Max Vatan (Pitt) is a Canadian airman/spy who parachutes into North Africa during World War II. His assignment is to make it to Casablanca and there attend a party where he will assassinate the German ambassador (Blake). Assisting him will be Marianne Beauséjour (Cotillard), a member of the French resistance who will pose as his wife and get him into the party.

At first, both of them are consummate professionals, maintaining the illusion of a loving marriage while retaining their objectivity but that objectivity begins to crumble. Imminent danger turns feigned affection to the real McCoy. On the eve of the party, they go out to the desert to clear their heads but a sandstorm traps them in their car where they finally smash through their pretensions and give in to what they’ve both been feeling.

After completing their mission, they return to London and marry; shortly thereafter Marianne gives birth to a daughter in the midst of an air raid. They find a quaint cottage in Hampstead while Max is a desk jockey in the British war department. One afternoon on what is supposed to be a weekend off, he is summoned to headquarters and his superior (Harris) and a officious military intelligence officer (McBurney) drop a bombshell of their own; Marianne is in fact a German spy. She’d assumed the identity of the real Marianne Beauséjour after murdering her. They’ve intercepted transmissions of classified material that they have traced to her. Max is given false information to make sure that Marianne can discover. If that information turns up in a new transmission, then all doubt will be removed and Max is ordered to execute her by his own hand in that case. Failure to do so will result in his own execution.

Max, of course, doesn’t believe that the love of his life and the mother of his child could betray him like that. Despite orders to the contrary, he does some sleuthing of his own trying to discover the truth about his wife. Is she, as he believes, falsely accused or has she lied to him all this time and is actually using him?

To Zemeckis’ credit, he doesn’t tip his hand one way or the other. The audience is completely in the dark of Marianne’s innocence or guilt until the very end of the film. Also to his credit we care about both characters enough that we are genuinely rooting for the accusations to be false. It is also a credit to both actors that their relationship is completely believable.

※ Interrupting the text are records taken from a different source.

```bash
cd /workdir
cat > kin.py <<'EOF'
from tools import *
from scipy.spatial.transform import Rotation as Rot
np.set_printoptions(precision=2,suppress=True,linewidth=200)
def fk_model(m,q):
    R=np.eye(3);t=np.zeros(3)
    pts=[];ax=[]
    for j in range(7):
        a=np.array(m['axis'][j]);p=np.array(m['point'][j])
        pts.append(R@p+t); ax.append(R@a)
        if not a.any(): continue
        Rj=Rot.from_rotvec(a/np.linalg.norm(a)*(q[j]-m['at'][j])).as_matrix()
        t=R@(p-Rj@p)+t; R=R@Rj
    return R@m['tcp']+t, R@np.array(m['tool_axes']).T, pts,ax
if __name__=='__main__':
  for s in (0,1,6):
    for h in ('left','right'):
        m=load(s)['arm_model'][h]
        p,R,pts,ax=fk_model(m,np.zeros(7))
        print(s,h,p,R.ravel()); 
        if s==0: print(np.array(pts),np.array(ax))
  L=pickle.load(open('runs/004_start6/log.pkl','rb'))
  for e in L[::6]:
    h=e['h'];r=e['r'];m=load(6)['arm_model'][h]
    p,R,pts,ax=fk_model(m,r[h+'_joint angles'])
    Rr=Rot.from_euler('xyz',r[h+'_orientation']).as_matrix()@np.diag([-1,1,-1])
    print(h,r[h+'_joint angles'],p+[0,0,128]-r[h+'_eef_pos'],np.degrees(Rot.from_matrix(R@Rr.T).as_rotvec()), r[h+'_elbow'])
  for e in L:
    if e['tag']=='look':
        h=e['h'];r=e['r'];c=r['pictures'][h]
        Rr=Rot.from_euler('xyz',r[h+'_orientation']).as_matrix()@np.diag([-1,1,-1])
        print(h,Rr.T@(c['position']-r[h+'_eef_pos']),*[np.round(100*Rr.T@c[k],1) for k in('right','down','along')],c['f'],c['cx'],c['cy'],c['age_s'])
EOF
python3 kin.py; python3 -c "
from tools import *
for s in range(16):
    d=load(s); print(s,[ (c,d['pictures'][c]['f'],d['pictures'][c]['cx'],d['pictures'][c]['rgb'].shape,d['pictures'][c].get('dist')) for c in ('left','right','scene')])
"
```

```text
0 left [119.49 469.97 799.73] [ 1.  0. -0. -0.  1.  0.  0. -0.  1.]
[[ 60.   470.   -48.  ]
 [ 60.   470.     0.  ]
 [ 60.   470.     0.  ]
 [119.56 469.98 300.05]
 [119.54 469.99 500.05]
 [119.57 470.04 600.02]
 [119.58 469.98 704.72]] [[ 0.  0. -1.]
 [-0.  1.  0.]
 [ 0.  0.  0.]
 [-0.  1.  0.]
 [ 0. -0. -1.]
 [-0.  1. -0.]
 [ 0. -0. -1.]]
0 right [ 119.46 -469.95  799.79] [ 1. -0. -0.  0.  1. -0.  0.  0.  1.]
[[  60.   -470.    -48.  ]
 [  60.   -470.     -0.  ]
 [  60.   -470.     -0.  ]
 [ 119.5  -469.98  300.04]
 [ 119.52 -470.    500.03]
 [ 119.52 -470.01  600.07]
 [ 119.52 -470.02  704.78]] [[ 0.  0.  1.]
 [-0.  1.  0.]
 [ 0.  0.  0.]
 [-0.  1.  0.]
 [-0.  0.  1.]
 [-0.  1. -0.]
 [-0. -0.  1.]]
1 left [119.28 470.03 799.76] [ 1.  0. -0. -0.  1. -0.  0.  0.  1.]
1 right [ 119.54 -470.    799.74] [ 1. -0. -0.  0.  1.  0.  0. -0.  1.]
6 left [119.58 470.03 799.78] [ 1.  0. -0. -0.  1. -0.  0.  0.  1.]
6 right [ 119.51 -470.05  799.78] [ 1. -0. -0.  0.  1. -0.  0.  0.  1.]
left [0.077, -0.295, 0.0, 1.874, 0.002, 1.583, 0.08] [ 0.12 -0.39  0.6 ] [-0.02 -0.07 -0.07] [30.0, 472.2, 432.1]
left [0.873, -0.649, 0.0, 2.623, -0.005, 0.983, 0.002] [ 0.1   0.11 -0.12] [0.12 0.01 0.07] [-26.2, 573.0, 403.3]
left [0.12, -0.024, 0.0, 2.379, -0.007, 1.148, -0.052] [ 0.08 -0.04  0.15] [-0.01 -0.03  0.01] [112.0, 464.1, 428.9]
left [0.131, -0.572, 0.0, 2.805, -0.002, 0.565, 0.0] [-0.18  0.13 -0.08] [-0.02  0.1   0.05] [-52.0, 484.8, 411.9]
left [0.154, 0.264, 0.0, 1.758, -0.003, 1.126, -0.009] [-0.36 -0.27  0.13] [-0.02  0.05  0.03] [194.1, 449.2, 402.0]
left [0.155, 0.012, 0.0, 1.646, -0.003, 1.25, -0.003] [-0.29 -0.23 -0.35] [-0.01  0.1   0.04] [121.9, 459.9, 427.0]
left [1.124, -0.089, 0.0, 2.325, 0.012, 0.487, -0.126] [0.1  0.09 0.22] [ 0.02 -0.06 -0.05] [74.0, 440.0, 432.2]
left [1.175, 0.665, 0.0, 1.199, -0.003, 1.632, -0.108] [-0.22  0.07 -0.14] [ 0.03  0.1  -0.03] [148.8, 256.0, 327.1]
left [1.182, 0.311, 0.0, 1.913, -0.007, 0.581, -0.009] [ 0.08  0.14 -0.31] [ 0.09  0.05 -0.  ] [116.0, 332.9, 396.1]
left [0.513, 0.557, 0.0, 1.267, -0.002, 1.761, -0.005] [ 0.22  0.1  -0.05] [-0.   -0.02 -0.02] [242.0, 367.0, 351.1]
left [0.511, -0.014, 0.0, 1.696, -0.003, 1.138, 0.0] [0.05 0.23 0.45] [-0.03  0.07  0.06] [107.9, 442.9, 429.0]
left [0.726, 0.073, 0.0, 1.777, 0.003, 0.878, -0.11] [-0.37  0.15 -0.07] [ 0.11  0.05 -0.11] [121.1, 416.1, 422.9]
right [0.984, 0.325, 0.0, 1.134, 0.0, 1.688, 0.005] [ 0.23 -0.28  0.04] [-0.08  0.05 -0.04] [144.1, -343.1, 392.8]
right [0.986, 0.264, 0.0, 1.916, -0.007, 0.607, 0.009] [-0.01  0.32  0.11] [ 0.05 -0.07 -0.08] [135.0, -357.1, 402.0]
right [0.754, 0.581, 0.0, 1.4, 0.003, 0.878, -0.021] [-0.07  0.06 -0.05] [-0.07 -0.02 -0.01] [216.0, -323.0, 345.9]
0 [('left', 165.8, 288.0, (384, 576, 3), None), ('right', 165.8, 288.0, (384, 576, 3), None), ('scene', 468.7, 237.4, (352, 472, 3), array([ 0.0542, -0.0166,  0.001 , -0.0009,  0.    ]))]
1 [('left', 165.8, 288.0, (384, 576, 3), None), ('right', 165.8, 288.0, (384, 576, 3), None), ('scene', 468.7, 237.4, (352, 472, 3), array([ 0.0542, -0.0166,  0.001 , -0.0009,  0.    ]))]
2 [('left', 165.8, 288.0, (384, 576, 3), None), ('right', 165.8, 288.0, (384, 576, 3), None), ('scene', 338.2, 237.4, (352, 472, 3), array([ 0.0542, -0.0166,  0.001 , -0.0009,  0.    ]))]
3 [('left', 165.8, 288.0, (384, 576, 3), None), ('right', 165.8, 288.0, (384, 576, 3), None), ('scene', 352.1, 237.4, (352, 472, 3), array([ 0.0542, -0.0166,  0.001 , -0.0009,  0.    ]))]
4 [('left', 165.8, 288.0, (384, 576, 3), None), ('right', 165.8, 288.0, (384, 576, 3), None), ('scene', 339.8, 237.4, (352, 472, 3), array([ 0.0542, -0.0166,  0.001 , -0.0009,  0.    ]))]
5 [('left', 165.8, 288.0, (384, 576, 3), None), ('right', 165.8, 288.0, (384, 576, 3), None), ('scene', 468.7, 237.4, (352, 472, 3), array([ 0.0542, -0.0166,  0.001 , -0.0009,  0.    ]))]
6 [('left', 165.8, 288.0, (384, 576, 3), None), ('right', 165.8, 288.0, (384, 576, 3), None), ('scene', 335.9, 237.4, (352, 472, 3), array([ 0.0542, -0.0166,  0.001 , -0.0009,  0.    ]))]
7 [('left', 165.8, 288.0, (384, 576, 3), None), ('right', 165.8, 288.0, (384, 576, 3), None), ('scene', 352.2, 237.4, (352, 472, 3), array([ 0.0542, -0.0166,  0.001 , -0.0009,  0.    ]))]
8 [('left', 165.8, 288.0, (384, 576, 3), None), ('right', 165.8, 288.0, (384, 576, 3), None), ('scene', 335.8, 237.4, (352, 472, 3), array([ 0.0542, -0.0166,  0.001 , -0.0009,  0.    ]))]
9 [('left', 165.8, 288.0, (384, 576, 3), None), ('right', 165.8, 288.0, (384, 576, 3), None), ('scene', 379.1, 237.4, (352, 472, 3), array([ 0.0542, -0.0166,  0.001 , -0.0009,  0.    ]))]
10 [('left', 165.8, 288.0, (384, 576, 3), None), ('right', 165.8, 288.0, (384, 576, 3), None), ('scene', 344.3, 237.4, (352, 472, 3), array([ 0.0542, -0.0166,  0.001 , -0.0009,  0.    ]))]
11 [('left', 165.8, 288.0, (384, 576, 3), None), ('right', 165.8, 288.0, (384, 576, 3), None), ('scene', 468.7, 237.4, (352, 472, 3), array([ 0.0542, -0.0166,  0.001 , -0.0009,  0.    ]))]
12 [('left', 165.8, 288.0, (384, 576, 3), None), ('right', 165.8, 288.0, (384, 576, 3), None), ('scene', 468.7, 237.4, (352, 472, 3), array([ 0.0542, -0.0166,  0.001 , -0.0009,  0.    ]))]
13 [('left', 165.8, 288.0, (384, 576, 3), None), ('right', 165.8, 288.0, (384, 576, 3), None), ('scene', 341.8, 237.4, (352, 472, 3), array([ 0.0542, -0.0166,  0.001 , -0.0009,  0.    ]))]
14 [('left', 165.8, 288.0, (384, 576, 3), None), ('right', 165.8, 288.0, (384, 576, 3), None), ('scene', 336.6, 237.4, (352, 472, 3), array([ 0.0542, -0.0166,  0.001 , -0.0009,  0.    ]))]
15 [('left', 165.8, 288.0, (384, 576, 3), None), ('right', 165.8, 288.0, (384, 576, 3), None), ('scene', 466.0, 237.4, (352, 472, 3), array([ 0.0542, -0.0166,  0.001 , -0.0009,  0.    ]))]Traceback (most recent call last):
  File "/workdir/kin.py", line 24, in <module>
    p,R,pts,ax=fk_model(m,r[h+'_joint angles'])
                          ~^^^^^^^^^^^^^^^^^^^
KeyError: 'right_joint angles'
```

What isn’t believable is the whole trope of that the accused spy, if she is a spy, must die by the hand of her husband. I suppose that the logic there is that it proves the continued loyalty of the Max character and that he isn’t an accomplice to Marianne’s alleged chicanery but it is the kind of thing that doesn’t make sense. It would seem more logical that if Marianne is guilty that anybody but Max execute her. Certainly war can change morality but it doesn’t seem to me that forcing a man to kill his wife would do anything but turn him against the agency making such an order. There are also plenty of ways to get Marianne to receive false information without involving her husband. It would be in fact more efficient to leave him ignorant. Of course that would also remove the tension of the movie’s third act.

Pitt and Cotillard are both legitimate movie stars and with all that implies; Zemeckis is a master at utilizing the abilities of the stars he works with. Pitt and Cotillard have never been as radiant and charismatic as they are here. They both captivate equally and their relationship as lovers makes absolute sense and is believable without question. The movie is essentially a primer for the advantages of star power.

What I liked most about the film was that it is very a movie that puts to lie “they don’t make ‘em like that anymore.” This is absolutely the way they used to make ‘em like. It is no accident that the first act is set in Casablanca; the iconic Casablanca is not only name-checked but several elements from it are slyly referenced. The costuming is absolutely superb. I don’t often notice the costumes but they are superb here; it wouldn’t surprise me if the film gets an Oscar nomination in that department. Joanna Johnston, the costume designer, certainly deserves one here.

What I didn’t like about the movie is that it runs a little bit too long particularly during the second act. Da Queen, in the interest of full disclosure, actually liked this part of the movie much more than I did; she felt that Max acted the way she thought any good husband would.  In all honesty I can’t dispute that, but again that’s why any intelligence agency would not inform the husband of an accused spy that she’s under investigation, if for no other reason that they would better be able to determine his own complicity if any in that manner.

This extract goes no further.